Ketegangan AS-China Terkait Dugaan Spionase Huawei Semakin Meningkat
Sabtu, 04 November 2023 - 12:27 WIB
loading...
A
A
A
Huawei melaporkan pendapatan sebesar USD138 miliar pada 2020, yang menurut banyak negara tidak mungkin terjadi tanpa dukungan pemerintah. Dukungan besar-besaran ini mungkin telah membantu Huawei menetapkan harga peralatannya jauh di bawah harga pesaingnya. Faktanya, penyelidikan Komisi Eropa menemukan bahwa Huawei memberikan penawaran lebih rendah dari pesaingnya hingga 70 persen.
Huawei, sebaliknya, mengatakan harganya rendah karena keahlian teknologi. Perusahaan itu juga mengaku berusaha menjauhkan diri dari PKC. Pada tahun 2019, pendiri perusahaan; Ren, menepis tuduhan bahwa Huawei membantu Beijing memata-matai pemerintah negara-negara Barat, dengan menyatakan bahwa perusahaannya bersedia menandatangani perjanjian "tanpa mata-mata" dengan pemerintah negara tertentu, dan bahwa ia "tidak akan pernah merugikan kepentingan pelanggan saya."
Namun menurut banyak pakar Barat, Huawei hanyalah sebuah perusahaan yang dikelola negara dengan tujuan tunggal: melemahkan persaingan asing dengan mencuri rahasia dagang dan kekayaan intelektual melalui harga yang dipatok terlampau rendah.
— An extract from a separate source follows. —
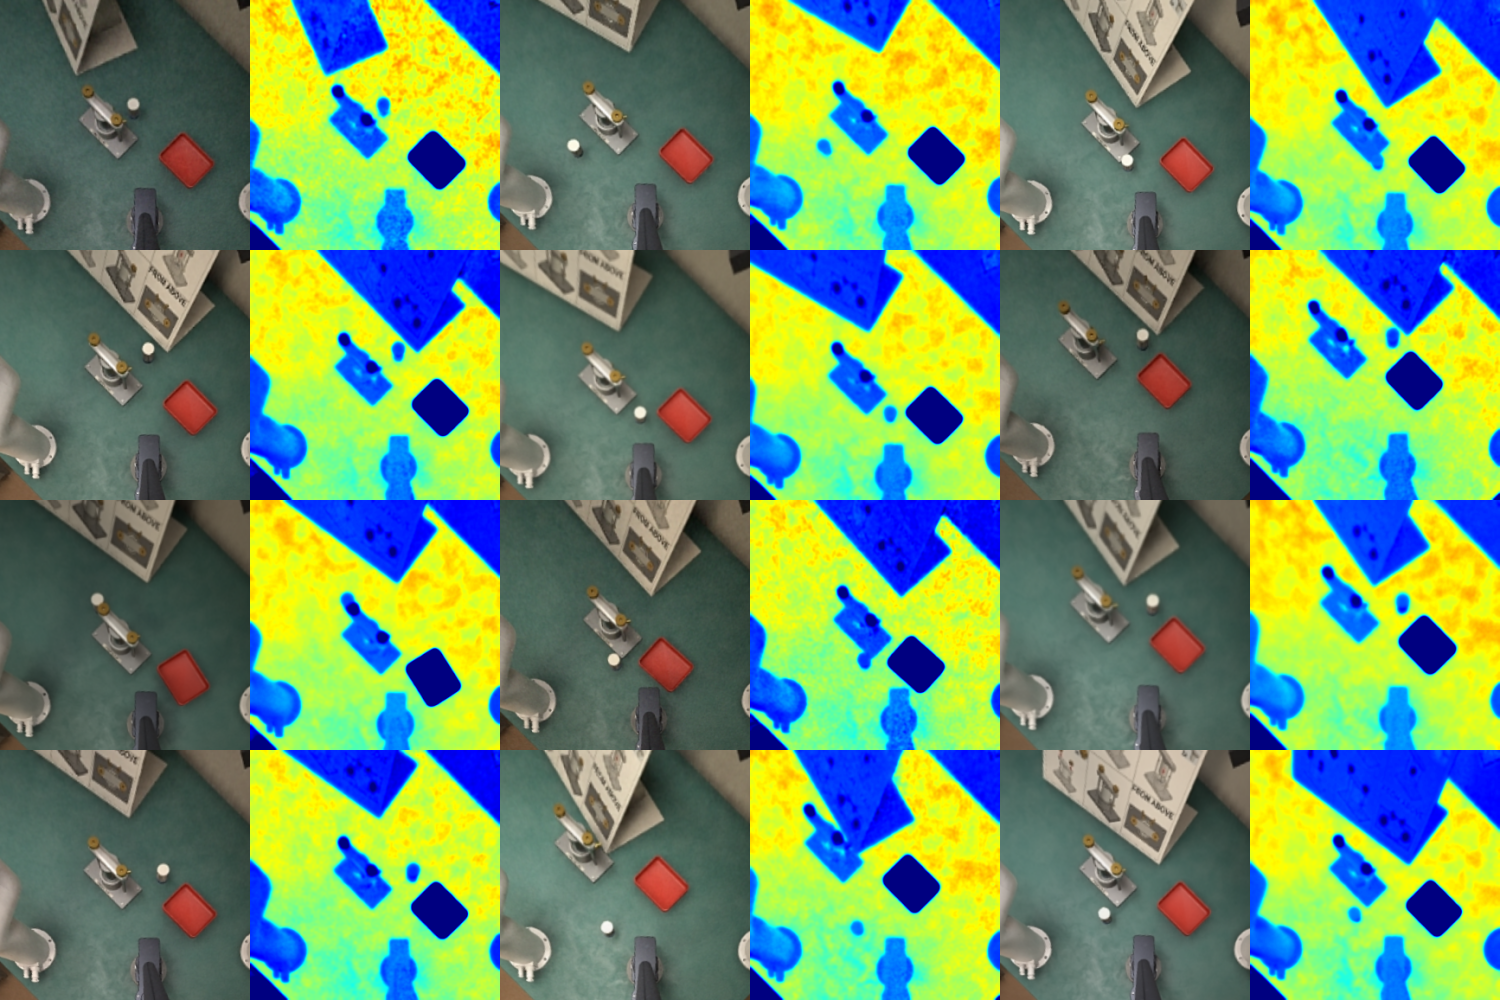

Lima negara besar—AS, Australia, Kanada, Selandia Baru, dan Inggris—telah melarang atau sedang meluncurkan larangan terhadap Huawei. Huawei juga tidak akan dilibatkan dalam rencana India untuk meluncurkan jaringan 5G-nya, dan pemerintah Jepang telah secara efektif melarang Huawei.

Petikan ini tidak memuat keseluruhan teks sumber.